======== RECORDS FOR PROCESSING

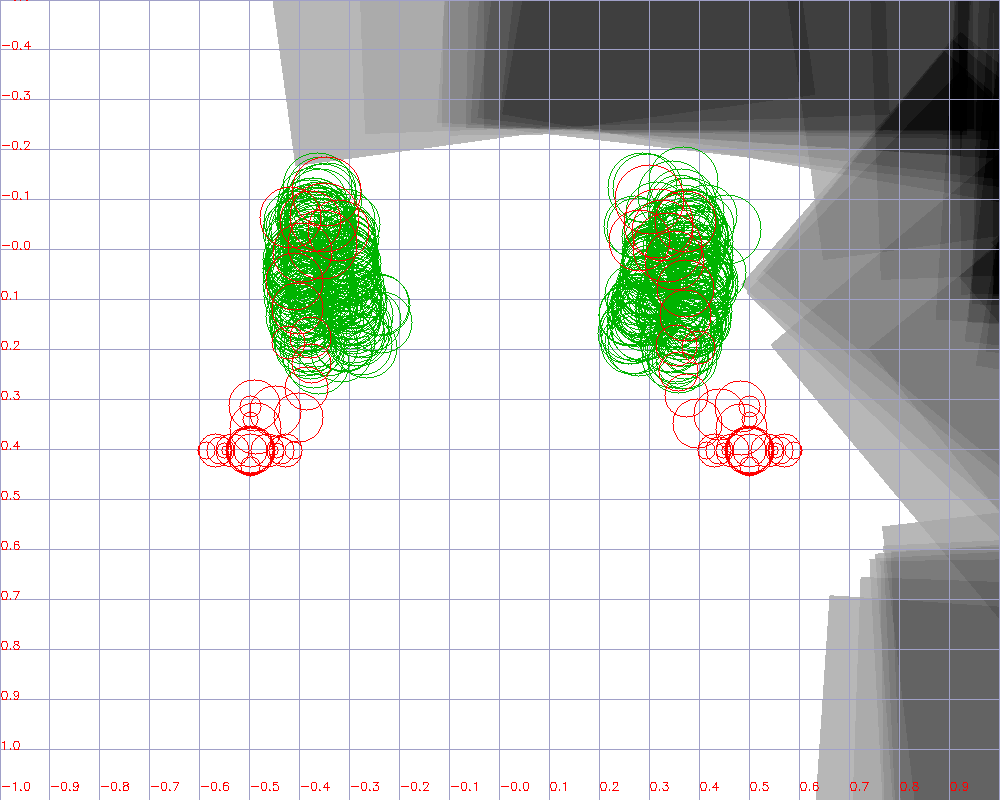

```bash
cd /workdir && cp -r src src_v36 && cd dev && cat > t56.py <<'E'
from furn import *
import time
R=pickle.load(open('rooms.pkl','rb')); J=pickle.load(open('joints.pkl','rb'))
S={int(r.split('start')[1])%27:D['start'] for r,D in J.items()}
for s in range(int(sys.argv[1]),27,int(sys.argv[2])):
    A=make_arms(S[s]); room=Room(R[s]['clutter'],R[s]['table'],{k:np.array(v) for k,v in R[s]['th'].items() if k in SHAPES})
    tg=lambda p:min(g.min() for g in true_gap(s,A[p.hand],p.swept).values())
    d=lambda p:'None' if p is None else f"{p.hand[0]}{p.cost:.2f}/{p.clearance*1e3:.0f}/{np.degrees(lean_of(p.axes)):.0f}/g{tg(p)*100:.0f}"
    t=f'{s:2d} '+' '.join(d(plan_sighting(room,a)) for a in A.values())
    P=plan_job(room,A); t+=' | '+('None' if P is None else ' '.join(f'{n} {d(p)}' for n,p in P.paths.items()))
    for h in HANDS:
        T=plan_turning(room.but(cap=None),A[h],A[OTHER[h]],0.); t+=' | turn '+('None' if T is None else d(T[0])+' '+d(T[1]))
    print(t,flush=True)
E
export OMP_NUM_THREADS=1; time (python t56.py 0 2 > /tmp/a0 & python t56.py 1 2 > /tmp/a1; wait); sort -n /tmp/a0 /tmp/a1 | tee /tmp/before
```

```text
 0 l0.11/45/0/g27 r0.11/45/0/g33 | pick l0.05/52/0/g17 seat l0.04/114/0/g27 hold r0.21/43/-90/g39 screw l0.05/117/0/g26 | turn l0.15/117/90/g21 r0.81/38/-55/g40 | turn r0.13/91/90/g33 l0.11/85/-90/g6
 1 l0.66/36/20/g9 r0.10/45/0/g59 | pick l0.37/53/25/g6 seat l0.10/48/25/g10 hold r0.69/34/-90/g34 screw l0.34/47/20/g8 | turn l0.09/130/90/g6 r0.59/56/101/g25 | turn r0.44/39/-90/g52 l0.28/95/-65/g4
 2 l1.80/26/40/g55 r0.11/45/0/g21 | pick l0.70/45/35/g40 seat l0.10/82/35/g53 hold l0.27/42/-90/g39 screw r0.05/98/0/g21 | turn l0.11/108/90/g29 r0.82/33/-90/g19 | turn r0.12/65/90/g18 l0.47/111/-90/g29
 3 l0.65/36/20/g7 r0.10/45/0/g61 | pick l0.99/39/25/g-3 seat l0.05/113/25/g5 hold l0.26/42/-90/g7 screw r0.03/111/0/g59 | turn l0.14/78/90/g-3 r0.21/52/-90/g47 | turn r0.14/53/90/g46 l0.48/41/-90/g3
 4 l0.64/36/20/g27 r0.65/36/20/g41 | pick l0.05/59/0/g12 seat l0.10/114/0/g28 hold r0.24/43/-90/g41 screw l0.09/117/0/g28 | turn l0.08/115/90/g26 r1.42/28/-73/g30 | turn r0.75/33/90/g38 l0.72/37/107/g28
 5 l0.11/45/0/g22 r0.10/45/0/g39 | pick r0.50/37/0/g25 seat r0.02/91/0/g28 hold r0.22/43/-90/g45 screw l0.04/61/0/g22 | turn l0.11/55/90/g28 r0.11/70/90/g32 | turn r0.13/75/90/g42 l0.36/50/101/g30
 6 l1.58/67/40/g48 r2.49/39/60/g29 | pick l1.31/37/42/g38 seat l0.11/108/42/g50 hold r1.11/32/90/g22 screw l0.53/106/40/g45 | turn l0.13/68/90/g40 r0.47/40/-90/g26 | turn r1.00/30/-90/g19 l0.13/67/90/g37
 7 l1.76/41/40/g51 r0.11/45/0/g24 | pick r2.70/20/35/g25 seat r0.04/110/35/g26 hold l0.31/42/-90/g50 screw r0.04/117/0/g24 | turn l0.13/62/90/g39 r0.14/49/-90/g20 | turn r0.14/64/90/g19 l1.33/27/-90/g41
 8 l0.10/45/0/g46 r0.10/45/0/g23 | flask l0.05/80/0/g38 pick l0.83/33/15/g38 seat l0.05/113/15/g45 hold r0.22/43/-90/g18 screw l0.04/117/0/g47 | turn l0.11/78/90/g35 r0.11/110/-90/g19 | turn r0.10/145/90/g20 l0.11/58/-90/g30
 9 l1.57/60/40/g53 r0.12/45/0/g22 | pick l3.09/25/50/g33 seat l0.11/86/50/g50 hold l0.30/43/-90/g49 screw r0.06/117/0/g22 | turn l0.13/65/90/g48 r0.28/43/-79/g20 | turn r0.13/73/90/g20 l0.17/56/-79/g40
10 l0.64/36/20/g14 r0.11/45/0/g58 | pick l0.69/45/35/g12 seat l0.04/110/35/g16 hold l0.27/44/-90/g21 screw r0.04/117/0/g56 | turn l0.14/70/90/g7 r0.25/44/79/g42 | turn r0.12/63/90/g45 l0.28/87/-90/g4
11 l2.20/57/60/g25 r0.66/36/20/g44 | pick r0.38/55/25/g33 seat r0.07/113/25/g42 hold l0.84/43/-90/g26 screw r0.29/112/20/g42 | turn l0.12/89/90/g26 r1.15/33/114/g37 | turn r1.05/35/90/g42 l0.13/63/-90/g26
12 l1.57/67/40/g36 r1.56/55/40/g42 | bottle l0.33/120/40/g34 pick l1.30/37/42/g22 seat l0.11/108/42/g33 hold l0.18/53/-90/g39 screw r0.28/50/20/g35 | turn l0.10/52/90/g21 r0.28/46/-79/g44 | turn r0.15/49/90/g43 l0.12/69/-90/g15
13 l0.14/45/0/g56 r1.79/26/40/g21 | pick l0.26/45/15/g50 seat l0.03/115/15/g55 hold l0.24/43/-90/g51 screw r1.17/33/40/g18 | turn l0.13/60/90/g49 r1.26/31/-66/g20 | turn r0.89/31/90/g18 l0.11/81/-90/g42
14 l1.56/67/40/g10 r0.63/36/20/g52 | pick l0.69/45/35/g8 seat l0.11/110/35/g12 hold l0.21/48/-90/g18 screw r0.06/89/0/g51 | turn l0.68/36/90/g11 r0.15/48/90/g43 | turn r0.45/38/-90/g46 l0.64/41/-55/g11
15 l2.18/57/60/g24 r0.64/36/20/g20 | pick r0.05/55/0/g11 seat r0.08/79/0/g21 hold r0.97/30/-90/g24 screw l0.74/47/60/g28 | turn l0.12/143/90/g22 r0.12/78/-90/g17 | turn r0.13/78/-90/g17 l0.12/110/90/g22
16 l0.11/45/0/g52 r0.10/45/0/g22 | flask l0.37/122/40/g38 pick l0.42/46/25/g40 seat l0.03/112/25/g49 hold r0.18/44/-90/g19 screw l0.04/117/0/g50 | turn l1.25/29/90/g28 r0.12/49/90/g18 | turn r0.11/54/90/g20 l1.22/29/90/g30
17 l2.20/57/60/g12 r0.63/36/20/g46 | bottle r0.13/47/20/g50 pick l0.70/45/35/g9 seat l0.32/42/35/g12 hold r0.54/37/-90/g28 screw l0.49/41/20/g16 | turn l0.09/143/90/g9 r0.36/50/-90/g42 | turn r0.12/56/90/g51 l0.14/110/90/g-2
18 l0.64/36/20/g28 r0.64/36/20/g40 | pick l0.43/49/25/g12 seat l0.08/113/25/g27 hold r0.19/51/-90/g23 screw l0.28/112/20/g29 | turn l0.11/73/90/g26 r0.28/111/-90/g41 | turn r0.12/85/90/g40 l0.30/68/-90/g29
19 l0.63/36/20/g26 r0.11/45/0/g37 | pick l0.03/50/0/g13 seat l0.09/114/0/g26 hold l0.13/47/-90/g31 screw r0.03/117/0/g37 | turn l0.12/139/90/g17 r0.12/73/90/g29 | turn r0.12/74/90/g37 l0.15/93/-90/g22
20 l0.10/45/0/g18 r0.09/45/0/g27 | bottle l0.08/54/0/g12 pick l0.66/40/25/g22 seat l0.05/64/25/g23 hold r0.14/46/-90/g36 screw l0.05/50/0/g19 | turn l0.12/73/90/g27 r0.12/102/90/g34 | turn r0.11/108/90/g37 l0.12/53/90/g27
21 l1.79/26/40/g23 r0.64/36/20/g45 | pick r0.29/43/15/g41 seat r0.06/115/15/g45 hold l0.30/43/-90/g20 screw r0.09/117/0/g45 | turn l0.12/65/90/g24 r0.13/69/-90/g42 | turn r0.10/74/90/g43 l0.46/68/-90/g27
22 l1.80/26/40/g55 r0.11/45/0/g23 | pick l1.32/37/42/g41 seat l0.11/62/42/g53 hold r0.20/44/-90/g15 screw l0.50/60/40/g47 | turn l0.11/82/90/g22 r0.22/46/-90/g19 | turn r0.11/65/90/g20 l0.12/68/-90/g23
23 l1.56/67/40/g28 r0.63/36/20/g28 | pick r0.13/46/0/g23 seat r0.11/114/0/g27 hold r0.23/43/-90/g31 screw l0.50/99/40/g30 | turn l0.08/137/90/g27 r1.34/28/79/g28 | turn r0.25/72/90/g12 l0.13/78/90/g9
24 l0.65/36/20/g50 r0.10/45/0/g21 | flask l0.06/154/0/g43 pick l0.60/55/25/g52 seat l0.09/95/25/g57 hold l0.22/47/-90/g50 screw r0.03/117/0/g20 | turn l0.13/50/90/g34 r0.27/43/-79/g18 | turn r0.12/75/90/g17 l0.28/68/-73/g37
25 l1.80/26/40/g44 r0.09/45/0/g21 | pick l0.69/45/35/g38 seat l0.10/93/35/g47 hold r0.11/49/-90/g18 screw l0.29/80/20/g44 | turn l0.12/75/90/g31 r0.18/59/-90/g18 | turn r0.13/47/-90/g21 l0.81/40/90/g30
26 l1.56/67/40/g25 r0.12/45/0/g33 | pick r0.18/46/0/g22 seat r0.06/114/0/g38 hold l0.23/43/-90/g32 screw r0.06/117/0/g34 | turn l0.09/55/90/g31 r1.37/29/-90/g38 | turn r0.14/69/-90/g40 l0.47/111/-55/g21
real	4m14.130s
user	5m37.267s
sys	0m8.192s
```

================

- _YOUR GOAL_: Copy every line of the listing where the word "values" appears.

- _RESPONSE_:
    tg=lambda p:min(g.min() for g in true_gap(s,A[p.hand],p.swept).values())
    t=f'{s:2d} '+' '.join(d(plan_sighting(room,a)) for a in A.values())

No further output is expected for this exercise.